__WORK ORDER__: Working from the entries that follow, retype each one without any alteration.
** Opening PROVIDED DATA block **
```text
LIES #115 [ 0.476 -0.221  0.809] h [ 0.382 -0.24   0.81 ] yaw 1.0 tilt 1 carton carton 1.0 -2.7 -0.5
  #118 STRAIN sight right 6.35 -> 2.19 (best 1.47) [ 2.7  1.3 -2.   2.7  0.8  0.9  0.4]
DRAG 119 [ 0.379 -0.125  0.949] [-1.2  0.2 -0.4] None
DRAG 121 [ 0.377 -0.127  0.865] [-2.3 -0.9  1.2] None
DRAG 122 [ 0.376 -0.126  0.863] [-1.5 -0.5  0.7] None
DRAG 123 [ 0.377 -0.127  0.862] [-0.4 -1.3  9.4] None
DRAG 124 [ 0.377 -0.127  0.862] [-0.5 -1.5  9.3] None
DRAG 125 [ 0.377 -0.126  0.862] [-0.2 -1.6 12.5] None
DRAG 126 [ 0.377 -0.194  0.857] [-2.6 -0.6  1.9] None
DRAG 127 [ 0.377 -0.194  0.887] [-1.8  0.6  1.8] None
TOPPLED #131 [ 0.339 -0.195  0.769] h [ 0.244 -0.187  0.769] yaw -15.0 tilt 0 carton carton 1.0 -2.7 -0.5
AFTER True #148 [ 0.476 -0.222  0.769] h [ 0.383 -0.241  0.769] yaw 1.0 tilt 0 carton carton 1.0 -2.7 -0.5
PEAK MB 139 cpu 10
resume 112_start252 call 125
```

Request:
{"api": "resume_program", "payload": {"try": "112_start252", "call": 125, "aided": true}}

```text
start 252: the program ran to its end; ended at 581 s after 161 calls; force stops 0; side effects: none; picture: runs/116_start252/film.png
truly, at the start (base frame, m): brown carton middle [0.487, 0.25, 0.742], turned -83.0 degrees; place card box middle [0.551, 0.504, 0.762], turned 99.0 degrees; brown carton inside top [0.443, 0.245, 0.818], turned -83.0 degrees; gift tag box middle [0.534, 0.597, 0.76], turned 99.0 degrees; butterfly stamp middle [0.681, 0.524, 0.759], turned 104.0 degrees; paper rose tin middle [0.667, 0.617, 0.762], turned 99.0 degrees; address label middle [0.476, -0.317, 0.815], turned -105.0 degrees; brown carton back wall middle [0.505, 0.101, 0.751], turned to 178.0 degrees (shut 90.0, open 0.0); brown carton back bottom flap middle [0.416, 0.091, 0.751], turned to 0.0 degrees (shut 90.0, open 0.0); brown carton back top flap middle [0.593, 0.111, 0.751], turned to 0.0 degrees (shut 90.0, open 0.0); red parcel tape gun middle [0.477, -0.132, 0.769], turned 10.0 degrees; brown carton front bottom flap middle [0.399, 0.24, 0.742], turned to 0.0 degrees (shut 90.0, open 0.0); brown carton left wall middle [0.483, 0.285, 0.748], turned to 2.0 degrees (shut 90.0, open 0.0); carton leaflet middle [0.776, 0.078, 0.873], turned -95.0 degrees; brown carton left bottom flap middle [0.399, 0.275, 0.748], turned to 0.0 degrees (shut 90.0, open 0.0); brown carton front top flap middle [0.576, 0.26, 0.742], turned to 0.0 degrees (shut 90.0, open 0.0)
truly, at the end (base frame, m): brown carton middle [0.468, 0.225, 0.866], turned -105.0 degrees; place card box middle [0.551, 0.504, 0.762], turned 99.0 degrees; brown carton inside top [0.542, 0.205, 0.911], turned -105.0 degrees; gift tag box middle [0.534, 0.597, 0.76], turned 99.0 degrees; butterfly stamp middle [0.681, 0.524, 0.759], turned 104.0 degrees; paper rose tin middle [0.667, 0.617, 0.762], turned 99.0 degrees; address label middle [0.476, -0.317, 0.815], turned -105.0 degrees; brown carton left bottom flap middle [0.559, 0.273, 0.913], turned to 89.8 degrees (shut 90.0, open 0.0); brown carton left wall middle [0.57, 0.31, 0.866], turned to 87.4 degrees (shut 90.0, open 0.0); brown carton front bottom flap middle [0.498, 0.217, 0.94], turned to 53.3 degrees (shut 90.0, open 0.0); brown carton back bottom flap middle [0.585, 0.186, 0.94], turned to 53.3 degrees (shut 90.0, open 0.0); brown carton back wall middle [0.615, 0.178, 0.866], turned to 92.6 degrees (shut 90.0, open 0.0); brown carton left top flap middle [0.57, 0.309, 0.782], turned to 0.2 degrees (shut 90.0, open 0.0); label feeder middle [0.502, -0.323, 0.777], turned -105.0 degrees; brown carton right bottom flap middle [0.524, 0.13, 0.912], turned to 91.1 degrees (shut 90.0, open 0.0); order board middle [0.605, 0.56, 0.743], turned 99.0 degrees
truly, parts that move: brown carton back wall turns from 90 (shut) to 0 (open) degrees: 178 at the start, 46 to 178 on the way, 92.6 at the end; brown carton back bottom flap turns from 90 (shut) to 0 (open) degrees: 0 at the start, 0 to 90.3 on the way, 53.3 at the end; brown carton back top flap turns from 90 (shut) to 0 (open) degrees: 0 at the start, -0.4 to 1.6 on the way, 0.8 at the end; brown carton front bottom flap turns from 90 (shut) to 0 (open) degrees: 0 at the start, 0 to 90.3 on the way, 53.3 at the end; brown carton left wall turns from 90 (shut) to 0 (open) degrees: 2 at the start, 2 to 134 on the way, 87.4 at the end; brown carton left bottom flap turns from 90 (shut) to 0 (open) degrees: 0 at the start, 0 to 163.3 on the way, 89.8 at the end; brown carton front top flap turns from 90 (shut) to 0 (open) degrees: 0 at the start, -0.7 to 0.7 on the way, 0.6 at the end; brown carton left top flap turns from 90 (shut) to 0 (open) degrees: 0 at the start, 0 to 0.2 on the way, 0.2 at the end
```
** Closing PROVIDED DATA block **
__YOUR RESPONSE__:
```text
LIES #115 [ 0.476 -0.221  0.809] h [ 0.382 -0.24   0.81 ] yaw 1.0 tilt 1 carton carton 1.0 -2.7 -0.5
  #118 STRAIN sight right 6.35 -> 2.19 (best 1.47) [ 2.7  1.3 -2.   2.7  0.8  0.9  0.4]
DRAG 119 [ 0.379 -0.125  0.949] [-1.2  0.2 -0.4] None
DRAG 121 [ 0.377 -0.127  0.865] [-2.3 -0.9  1.2] None
DRAG 122 [ 0.376 -0.126  0.863] [-1.5 -0.5  0.7] None
DRAG 123 [ 0.377 -0.127  0.862] [-0.4 -1.3  9.4] None
DRAG 124 [ 0.377 -0.127  0.862] [-0.5 -1.5  9.3] None
DRAG 125 [ 0.377 -0.126  0.862] [-0.2 -1.6 12.5] None
DRAG 126 [ 0.377 -0.194  0.857] [-2.6 -0.6  1.9] None
DRAG 127 [ 0.377 -0.194  0.887] [-1.8  0.6  1.8] None
TOPPLED #131 [ 0.339 -0.195  0.769] h [ 0.244 -0.187  0.769] yaw -15.0 tilt 0 carton carton 1.0 -2.7 -0.5
AFTER True #148 [ 0.476 -0.222  0.769] h [ 0.383 -0.241  0.769] yaw 1.0 tilt 0 carton carton 1.0 -2.7 -0.5
PEAK MB 139 cpu 10
resume 112_start252 call 125
```

Request:
{"api": "resume_program", "payload": {"try": "112_start252", "call": 125, "aided": true}}

```text
start 252: the program ran to its end; ended at 581 s after 161 calls; force stops 0; side effects: none; picture: runs/116_start252/film.png
truly, at the start (base frame, m): brown carton middle [0.487, 0.25, 0.742], turned -83.0 degrees; place card box middle [0.551, 0.504, 0.762], turned 99.0 degrees; brown carton inside top [0.443, 0.245, 0.818], turned -83.0 degrees; gift tag box middle [0.534, 0.597, 0.76], turned 99.0 degrees; butterfly stamp middle [0.681, 0.524, 0.759], turned 104.0 degrees; paper rose tin middle [0.667, 0.617, 0.762], turned 99.0 degrees; address label middle [0.476, -0.317, 0.815], turned -105.0 degrees; brown carton back wall middle [0.505, 0.101, 0.751], turned to 178.0 degrees (shut 90.0, open 0.0); brown carton back bottom flap middle [0.416, 0.091, 0.751], turned to 0.0 degrees (shut 90.0, open 0.0); brown carton back top flap middle [0.593, 0.111, 0.751], turned to 0.0 degrees (shut 90.0, open 0.0); red parcel tape gun middle [0.477, -0.132, 0.769], turned 10.0 degrees; brown carton front bottom flap middle [0.399, 0.24, 0.742], turned to 0.0 degrees (shut 90.0, open 0.0); brown carton left wall middle [0.483, 0.285, 0.748], turned to 2.0 degrees (shut 90.0, open 0.0); carton leaflet middle [0.776, 0.078, 0.873], turned -95.0 degrees; brown carton left bottom flap middle [0.399, 0.275, 0.748], turned to 0.0 degrees (shut 90.0, open 0.0); brown carton front top flap middle [0.576, 0.26, 0.742], turned to 0.0 degrees (shut 90.0, open 0.0)
truly, at the end (base frame, m): brown carton middle [0.468, 0.225, 0.866], turned -105.0 degrees; place card box middle [0.551, 0.504, 0.762], turned 99.0 degrees; brown carton inside top [0.542, 0.205, 0.911], turned -105.0 degrees; gift tag box middle [0.534, 0.597, 0.76], turned 99.0 degrees; butterfly stamp middle [0.681, 0.524, 0.759], turned 104.0 degrees; paper rose tin middle [0.667, 0.617, 0.762], turned 99.0 degrees; address label middle [0.476, -0.317, 0.815], turned -105.0 degrees; brown carton left bottom flap middle [0.559, 0.273, 0.913], turned to 89.8 degrees (shut 90.0, open 0.0); brown carton left wall middle [0.57, 0.31, 0.866], turned to 87.4 degrees (shut 90.0, open 0.0); brown carton front bottom flap middle [0.498, 0.217, 0.94], turned to 53.3 degrees (shut 90.0, open 0.0); brown carton back bottom flap middle [0.585, 0.186, 0.94], turned to 53.3 degrees (shut 90.0, open 0.0); brown carton back wall middle [0.615, 0.178, 0.866], turned to 92.6 degrees (shut 90.0, open 0.0); brown carton left top flap middle [0.57, 0.309, 0.782], turned to 0.2 degrees (shut 90.0, open 0.0); label feeder middle [0.502, -0.323, 0.777], turned -105.0 degrees; brown carton right bottom flap middle [0.524, 0.13, 0.912], turned to 91.1 degrees (shut 90.0, open 0.0); order board middle [0.605, 0.56, 0.743], turned 99.0 degrees
truly, parts that move: brown carton back wall turns from 90 (shut) to 0 (open) degrees: 178 at the start, 46 to 178 on the way, 92.6 at the end; brown carton back bottom flap turns from 90 (shut) to 0 (open) degrees: 0 at the start, 0 to 90.3 on the way, 53.3 at the end; brown carton back top flap turns from 90 (shut) to 0 (open) degrees: 0 at the start, -0.4 to 1.6 on the way, 0.8 at the end; brown carton front bottom flap turns from 90 (shut) to 0 (open) degrees: 0 at the start, 0 to 90.3 on the way, 53.3 at the end; brown carton left wall turns from 90 (shut) to 0 (open) degrees: 2 at the start, 2 to 134 on the way, 87.4 at the end; brown carton left bottom flap turns from 90 (shut) to 0 (open) degrees: 0 at the start, 0 to 163.3 on the way, 89.8 at the end; brown carton front top flap turns from 90 (shut) to 0 (open) degrees: 0 at the start, -0.7 to 0.7 on the way, 0.6 at the end; brown carton left top flap turns from 90 (shut) to 0 (open) degrees: 0 at the start, 0 to 0.2 on the way, 0.2 at the end
```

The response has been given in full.